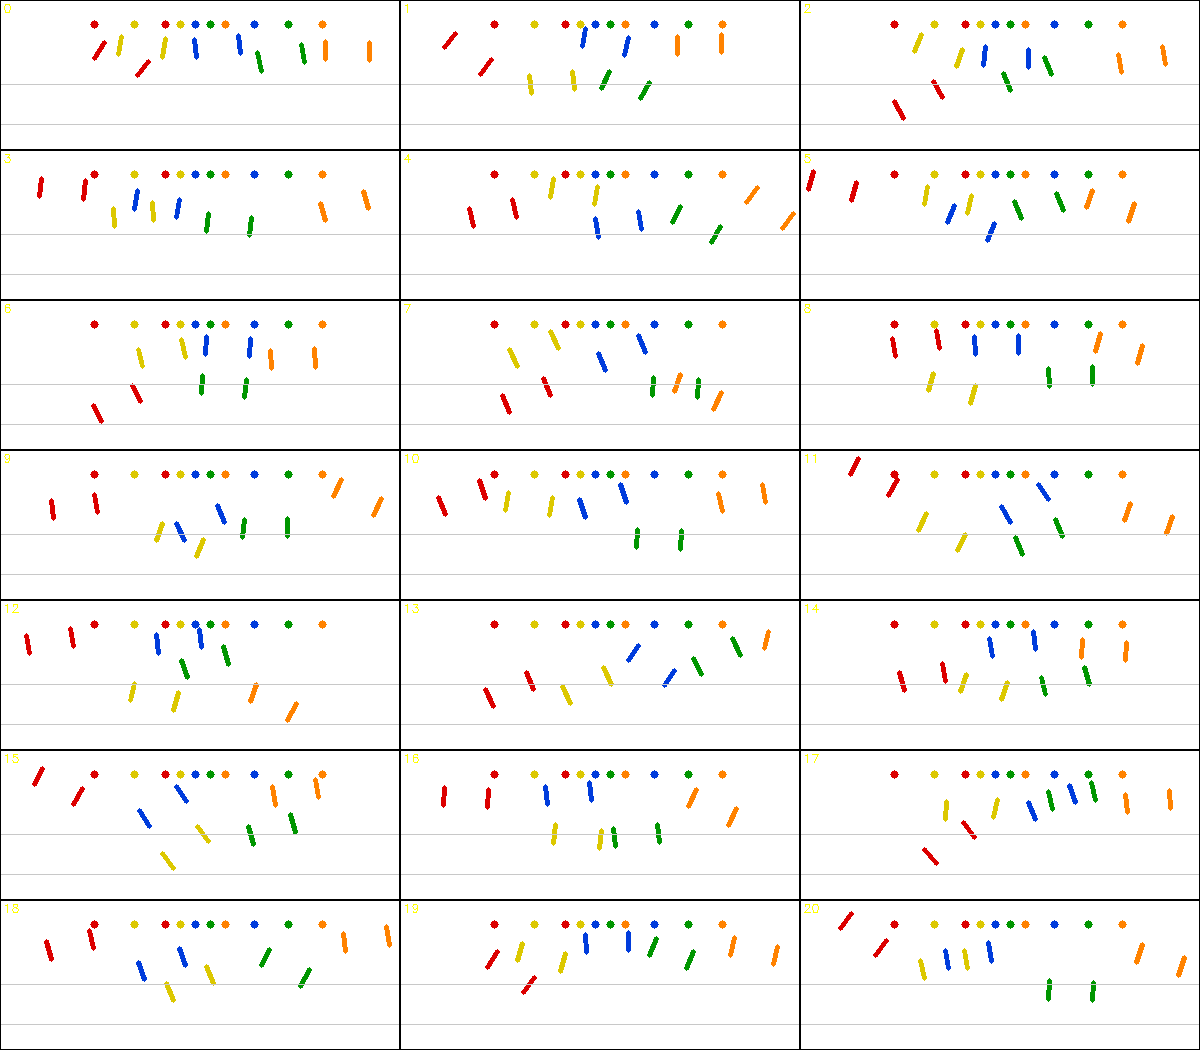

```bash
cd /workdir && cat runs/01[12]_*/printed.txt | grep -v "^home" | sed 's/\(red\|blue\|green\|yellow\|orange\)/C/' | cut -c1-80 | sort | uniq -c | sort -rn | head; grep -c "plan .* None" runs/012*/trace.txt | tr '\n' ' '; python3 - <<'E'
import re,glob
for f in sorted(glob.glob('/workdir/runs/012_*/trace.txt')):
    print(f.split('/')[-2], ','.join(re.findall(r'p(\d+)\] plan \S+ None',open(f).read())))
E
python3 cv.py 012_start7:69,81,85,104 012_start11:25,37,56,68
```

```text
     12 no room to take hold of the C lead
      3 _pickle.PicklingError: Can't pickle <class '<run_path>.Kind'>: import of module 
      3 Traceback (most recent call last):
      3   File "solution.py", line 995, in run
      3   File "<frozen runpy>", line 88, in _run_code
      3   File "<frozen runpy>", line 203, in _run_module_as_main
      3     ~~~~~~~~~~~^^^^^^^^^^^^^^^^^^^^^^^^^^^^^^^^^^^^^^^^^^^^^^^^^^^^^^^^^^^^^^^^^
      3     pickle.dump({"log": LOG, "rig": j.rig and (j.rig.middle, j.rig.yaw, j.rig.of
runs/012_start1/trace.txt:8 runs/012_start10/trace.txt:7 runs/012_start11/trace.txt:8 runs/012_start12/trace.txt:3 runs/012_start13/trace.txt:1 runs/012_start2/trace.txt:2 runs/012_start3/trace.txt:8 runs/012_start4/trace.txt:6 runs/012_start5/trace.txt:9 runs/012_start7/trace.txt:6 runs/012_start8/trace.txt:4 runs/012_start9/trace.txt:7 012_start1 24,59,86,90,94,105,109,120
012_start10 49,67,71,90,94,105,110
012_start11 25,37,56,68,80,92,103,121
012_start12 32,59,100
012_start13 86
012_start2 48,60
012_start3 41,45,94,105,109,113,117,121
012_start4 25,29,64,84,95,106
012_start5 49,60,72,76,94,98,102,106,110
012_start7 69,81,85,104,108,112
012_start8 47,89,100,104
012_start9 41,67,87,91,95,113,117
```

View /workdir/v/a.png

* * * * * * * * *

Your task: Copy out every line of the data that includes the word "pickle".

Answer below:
      3 _pickle.PicklingError: Can't pickle <class '<run_path>.Kind'>: import of module 
      3     pickle.dump({"log": LOG, "rig": j.rig and (j.rig.middle, j.rig.yaw, j.rig.of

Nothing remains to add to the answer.